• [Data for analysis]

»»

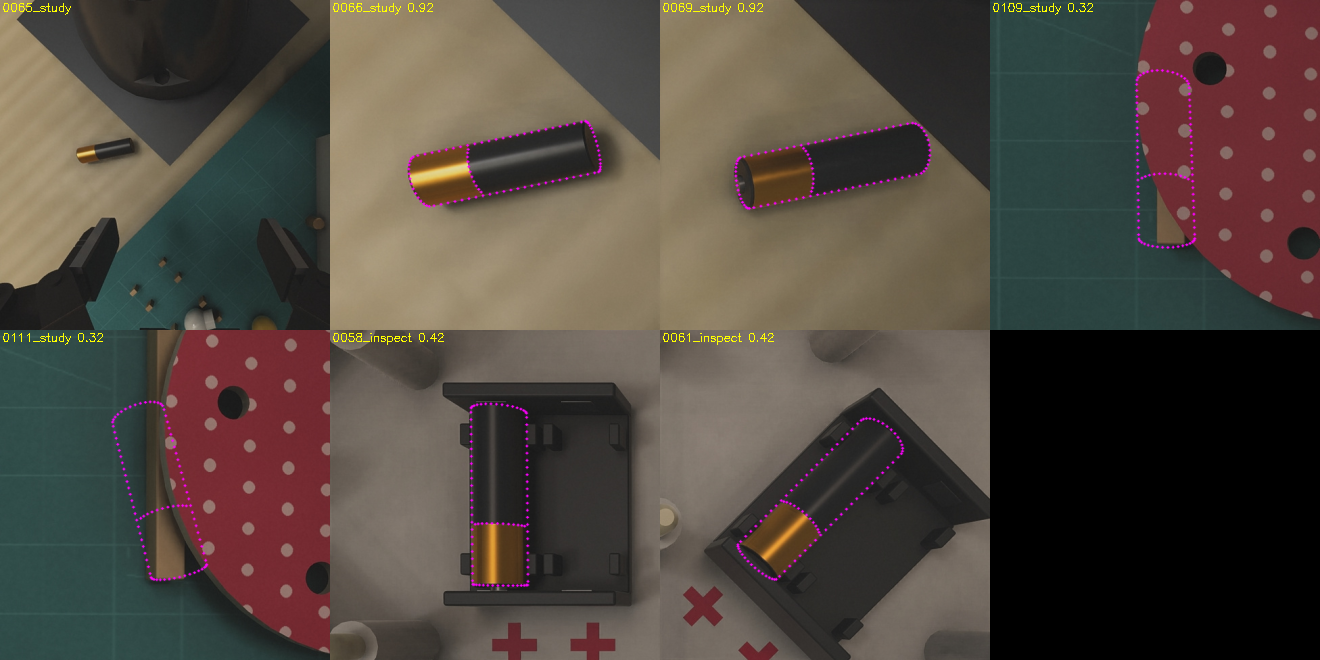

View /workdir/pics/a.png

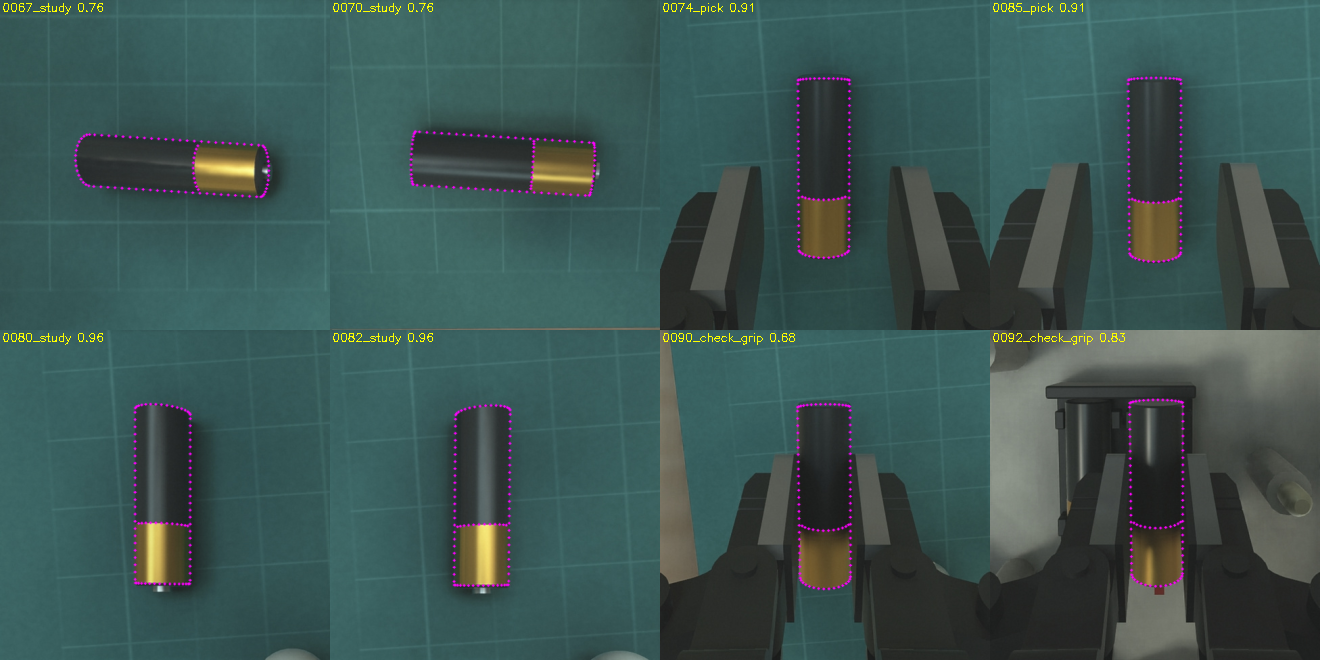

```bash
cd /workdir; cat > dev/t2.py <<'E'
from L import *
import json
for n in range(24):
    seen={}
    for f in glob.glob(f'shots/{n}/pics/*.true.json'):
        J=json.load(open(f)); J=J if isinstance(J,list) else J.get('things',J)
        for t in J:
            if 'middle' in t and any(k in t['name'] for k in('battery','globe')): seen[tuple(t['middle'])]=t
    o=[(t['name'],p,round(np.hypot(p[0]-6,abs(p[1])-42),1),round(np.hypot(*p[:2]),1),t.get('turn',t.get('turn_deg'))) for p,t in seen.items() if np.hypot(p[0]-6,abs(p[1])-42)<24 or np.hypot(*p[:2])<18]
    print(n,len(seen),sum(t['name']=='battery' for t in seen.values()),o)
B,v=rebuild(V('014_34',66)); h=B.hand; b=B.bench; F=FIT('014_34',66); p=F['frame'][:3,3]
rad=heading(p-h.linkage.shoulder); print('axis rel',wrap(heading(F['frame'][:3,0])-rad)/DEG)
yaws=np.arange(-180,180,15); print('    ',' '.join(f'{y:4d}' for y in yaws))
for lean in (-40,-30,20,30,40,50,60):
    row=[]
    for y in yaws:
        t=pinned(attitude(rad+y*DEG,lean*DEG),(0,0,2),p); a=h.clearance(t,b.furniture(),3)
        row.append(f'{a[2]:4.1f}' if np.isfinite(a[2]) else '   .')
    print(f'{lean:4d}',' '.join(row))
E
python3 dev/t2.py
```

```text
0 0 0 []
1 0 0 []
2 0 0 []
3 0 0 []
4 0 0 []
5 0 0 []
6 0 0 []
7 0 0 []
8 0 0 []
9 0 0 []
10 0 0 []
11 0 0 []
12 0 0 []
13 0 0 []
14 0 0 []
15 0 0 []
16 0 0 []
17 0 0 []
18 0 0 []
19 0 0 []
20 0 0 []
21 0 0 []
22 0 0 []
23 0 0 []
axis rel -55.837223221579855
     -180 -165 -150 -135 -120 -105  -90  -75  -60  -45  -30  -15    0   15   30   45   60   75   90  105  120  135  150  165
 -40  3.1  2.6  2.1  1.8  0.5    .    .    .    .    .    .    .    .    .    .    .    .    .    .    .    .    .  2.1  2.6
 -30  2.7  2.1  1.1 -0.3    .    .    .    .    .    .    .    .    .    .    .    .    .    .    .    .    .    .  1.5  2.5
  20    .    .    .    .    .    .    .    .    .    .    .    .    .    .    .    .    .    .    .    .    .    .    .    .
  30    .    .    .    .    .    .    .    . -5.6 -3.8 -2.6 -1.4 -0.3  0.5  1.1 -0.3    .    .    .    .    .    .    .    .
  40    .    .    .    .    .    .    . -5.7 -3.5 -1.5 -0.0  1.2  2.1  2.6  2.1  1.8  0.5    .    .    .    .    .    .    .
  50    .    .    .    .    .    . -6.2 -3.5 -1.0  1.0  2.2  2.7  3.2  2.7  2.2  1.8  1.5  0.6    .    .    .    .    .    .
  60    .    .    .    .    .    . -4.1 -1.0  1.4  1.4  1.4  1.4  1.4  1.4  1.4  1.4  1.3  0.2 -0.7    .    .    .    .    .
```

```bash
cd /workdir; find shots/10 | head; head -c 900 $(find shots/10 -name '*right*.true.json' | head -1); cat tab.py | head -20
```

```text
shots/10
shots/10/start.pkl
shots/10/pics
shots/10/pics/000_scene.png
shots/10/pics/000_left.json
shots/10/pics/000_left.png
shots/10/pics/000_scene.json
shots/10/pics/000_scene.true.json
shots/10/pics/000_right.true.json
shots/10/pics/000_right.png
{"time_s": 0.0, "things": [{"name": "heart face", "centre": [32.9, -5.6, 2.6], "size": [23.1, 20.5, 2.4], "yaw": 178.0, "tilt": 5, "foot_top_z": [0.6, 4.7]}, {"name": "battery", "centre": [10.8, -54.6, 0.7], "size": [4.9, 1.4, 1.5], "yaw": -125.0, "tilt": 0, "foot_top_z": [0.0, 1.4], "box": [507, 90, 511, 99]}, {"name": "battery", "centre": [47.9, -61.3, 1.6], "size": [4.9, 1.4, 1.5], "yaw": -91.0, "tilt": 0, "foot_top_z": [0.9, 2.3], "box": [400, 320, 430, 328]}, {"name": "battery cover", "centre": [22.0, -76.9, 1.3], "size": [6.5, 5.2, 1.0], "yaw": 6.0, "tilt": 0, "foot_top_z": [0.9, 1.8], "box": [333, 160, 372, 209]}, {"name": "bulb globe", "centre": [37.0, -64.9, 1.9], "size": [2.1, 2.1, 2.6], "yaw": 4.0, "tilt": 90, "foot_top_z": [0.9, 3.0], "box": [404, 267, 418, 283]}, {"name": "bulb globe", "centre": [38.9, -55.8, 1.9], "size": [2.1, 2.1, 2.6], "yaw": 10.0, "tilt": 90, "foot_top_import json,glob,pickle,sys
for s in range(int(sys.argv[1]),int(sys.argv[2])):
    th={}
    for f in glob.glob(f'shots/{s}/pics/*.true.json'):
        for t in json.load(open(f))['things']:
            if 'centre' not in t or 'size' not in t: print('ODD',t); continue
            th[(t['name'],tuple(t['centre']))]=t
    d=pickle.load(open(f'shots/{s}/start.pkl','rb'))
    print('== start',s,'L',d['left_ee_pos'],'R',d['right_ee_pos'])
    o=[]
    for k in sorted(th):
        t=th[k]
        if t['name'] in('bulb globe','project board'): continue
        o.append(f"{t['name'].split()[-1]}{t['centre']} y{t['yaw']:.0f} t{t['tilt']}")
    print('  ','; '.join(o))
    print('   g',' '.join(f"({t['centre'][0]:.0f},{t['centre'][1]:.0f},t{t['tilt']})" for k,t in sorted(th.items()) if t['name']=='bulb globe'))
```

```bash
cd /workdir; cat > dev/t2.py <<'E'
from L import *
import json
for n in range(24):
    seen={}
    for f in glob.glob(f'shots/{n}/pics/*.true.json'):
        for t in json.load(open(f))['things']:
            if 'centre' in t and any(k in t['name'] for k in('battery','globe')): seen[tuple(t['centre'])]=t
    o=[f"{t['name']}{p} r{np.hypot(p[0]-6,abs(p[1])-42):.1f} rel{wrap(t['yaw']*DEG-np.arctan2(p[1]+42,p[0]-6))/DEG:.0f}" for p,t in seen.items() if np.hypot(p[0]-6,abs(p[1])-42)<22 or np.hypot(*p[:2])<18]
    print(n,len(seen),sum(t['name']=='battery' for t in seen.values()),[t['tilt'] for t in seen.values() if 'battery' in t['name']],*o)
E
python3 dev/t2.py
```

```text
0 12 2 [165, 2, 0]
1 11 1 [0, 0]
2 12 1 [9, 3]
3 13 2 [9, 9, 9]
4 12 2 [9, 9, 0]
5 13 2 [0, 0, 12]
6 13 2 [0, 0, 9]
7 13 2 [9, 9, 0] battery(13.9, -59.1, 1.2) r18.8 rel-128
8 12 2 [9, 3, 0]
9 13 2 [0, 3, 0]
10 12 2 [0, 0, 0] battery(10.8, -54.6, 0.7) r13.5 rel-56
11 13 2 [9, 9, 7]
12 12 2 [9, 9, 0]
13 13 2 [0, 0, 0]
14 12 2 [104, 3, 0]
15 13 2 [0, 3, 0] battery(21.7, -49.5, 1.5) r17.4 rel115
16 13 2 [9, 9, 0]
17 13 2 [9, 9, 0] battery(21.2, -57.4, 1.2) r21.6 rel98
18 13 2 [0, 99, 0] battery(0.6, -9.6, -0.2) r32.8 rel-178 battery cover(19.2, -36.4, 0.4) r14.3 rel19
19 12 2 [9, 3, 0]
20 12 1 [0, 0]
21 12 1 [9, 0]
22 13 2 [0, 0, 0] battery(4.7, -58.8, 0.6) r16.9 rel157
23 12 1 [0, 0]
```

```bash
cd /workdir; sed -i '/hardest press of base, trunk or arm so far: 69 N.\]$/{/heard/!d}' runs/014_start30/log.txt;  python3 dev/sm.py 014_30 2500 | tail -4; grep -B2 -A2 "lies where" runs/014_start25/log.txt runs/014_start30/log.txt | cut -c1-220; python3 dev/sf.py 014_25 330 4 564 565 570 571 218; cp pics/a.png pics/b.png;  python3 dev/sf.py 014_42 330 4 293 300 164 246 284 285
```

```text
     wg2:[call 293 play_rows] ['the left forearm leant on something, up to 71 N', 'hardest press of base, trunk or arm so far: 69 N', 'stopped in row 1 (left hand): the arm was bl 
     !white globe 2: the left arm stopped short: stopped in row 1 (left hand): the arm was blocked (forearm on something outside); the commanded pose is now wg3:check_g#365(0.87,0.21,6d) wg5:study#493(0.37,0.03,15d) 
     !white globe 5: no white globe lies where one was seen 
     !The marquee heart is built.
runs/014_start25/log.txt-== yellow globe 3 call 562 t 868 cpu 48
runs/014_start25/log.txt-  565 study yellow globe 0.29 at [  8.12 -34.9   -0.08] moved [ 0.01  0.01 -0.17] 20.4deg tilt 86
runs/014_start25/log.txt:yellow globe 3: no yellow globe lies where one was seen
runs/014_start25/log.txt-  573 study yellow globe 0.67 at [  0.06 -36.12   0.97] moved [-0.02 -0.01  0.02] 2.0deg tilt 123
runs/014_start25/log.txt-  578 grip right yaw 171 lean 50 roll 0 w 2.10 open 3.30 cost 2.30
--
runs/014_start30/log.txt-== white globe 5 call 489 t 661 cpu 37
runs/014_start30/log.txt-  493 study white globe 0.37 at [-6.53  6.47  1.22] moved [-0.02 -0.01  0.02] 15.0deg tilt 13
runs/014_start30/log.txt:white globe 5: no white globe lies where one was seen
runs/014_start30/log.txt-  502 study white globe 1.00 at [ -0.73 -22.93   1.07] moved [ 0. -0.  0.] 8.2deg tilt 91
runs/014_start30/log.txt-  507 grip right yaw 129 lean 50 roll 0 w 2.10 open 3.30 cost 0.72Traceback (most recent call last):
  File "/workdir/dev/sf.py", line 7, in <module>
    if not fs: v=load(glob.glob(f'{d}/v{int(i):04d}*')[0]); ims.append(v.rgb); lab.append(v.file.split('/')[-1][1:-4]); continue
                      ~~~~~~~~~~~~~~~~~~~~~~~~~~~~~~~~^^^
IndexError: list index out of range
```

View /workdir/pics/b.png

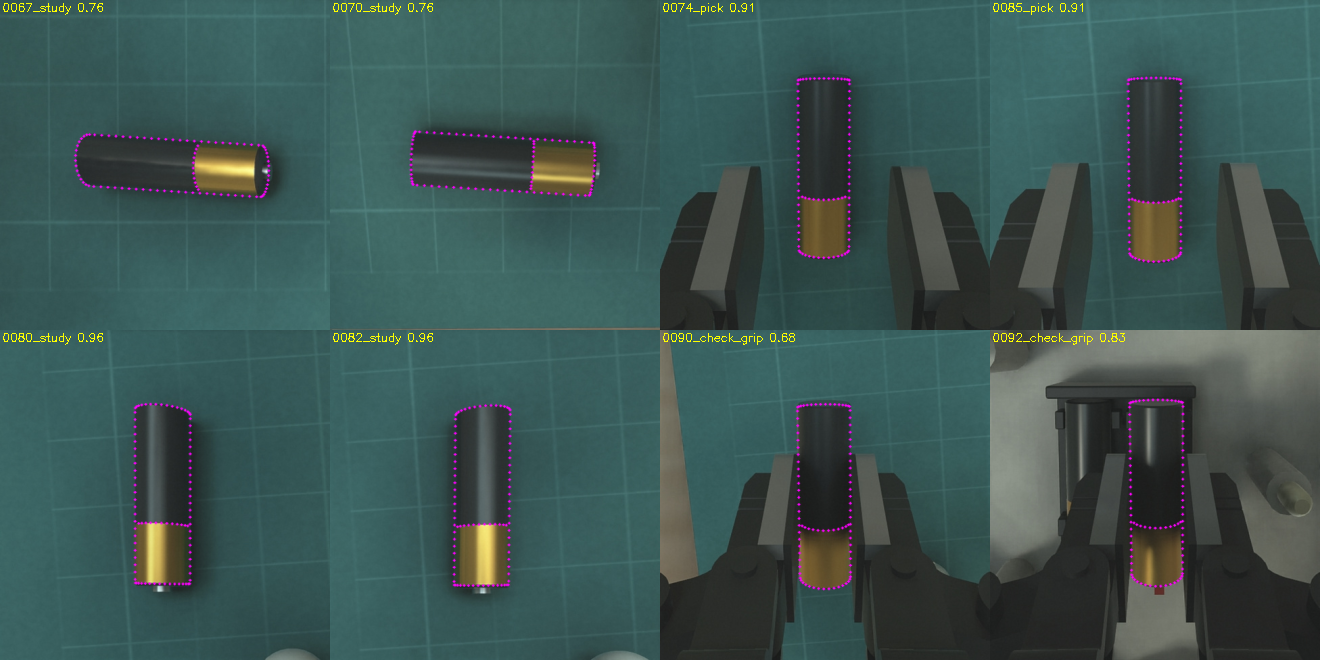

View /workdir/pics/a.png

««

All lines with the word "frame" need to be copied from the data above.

B,v=rebuild(V('014_34',66)); h=B.hand; b=B.bench; F=FIT('014_34',66); p=F['frame'][:3,3]
rad=heading(p-h.linkage.shoulder); print('axis rel',wrap(heading(F['frame'][:3,0])-rad)/DEG)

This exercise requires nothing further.